Moving all built-in macros to plugins


I’ve been meaning to write this up for a while now, ever since I had this proof-of-concept.

The Problem: Rust’s macro/syntax extension system has issues preventing their widespread use in 1.0. I believe this to have potentially dire consequences on Rust’s adoption as a stable language, I would rather keep using nightlies than touch manual code generation.

What are some of these issues?

  • many macros are provided by the compiler
  • those macros have no clear place to attach stability markers or documentation to
  • bootstrapping is hard because built-in macros in the compiler cannot be changed after the fact, to adjust for later changes to libsyntax
  • syntax extensions depend on the internals of the compiler (mostly libsyntax)
  • there is a way to write cleaner and more implementation-detail-agnostic syntax extensions, the quasi-quoting macros, but they’re unusable within the compiler (bootstrapping) and they’re less efficient/flexible than they could/need to be (which can be fixed, but, bootstrapping makes incremental progress very difficult)

The root of all evil: so far, bootstrapping seems to be the main factor that causes or worsens these issues.

  • if we can change the generated code patterns of the snapshot compiler, at the same time with the libs it compiles, that would male changes to built-in macros much less painful.
  • if we can improve quasi-quoting, it can be used almost everywhere, instead of touching compiler internals directly.
  • if quasi-quoting is in a library and if writing syntax extensions doesn’t require direct access to librustc or libsyntax, we could stabilize that (plugin) library prior to 1.0 without preventing changes to the compiler internals or the creation of an improved macro system.

The solution: all of that can be achieved by moving built-in macros to plugins, which are to be compiled by the (stage N-1) compiler that compiled the (stage N) compiler (which will load them in building stage N libs).
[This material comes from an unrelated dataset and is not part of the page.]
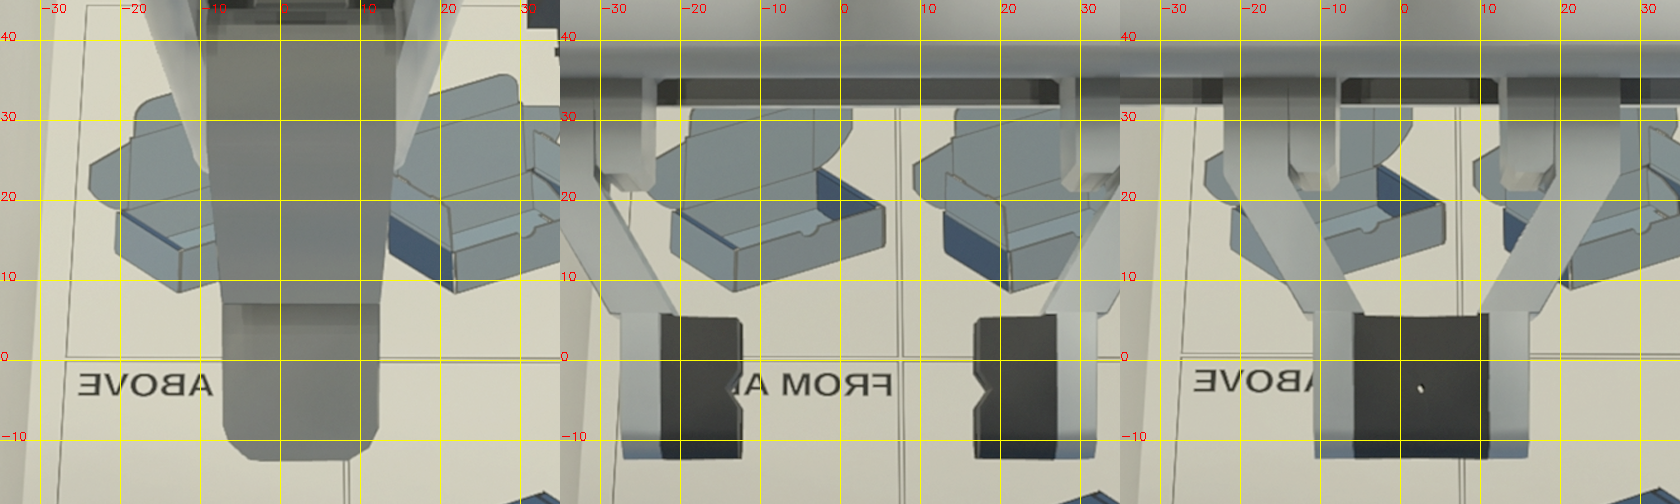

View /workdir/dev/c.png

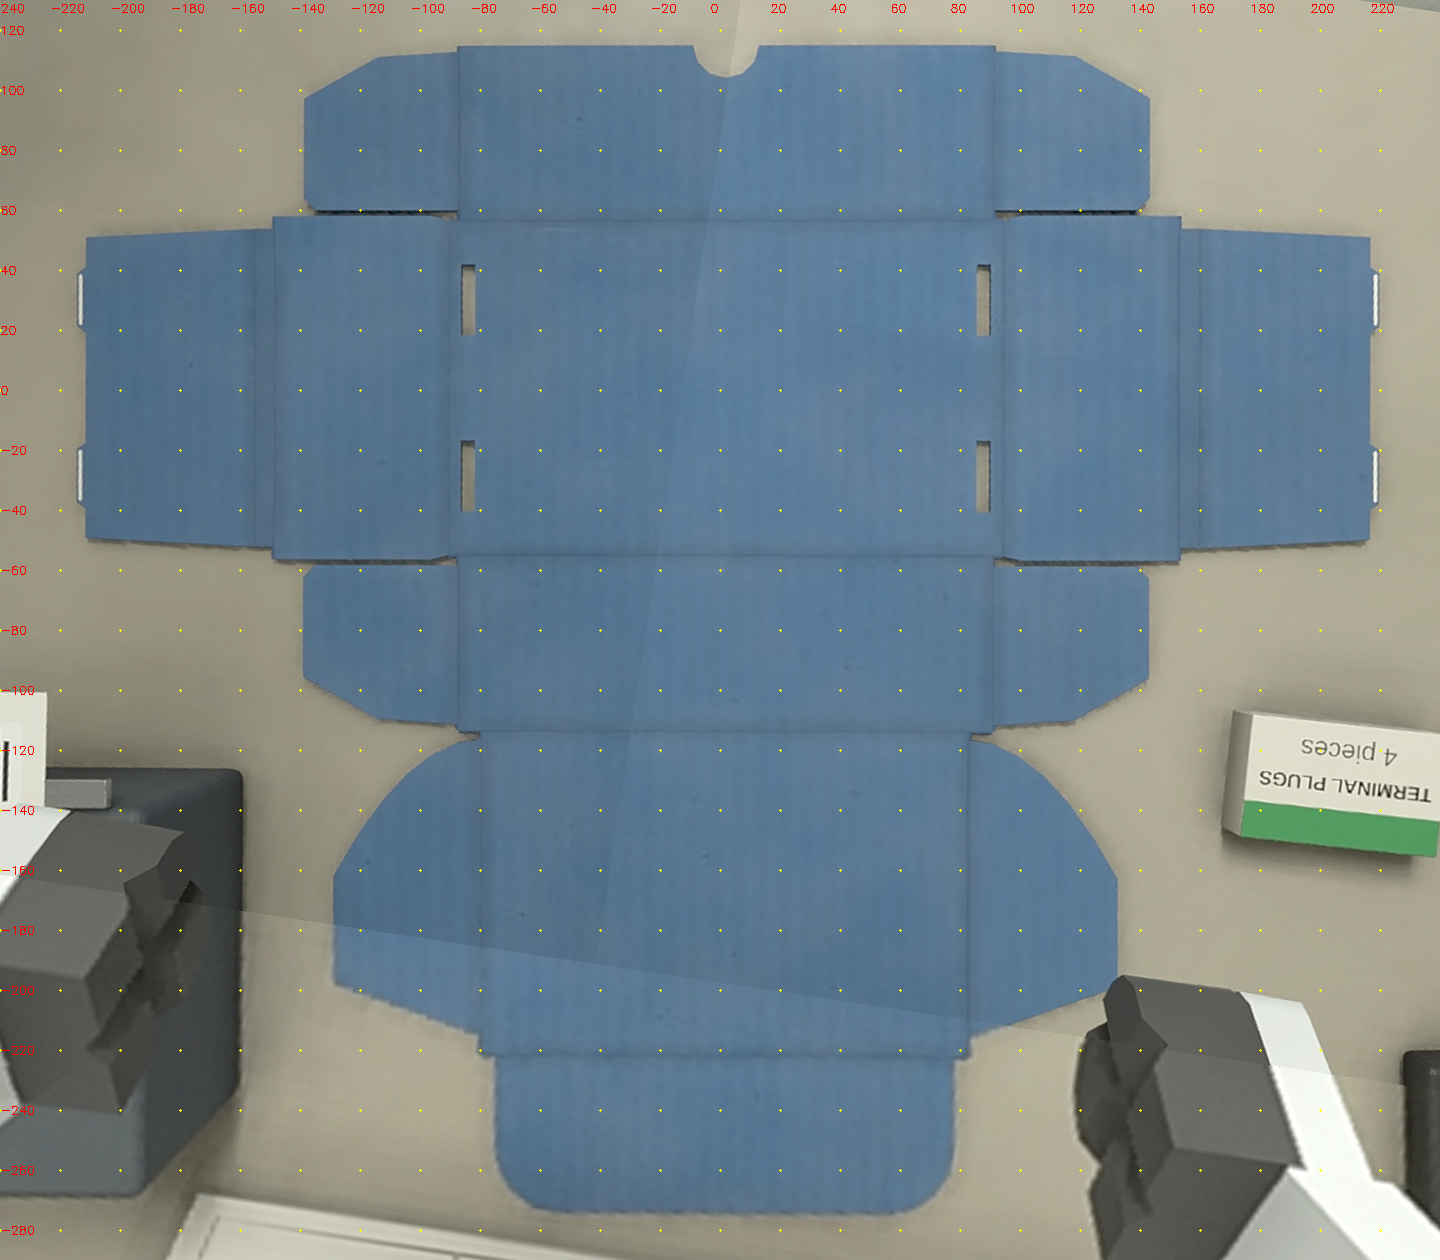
Thanks to snapshot quasi-stability, stage 0 (snapshot) is usable as “stage -1”, as long as it includes the libs it was linked against.

The branch linked at the top of this post has #[deriving] moved out to a plugin crate, as a proof of concept. I am.unsure about feature gates turning built-in macros on. I presume rustc_diagnostic_macros and quote_macros can be removed. Should macro_rules stay and inject #[phase(plugin)] extern crate macro_rules;?



So, I would like to (eventually) move the built-in macros out of the compiler too, but this certainly doesn’t help the stability situation – plugins and syntax extensions are the #1 thing we cannot stabilize yet, due to the lack of any sort of structured API to the compiler.

(It is also true that moving things out of the compiler (almost) always makes it harder to make changes to APIs in the future, since we must accommodate the stage0 phase, so this may be a touch premature. But that seems like a secondary concern.)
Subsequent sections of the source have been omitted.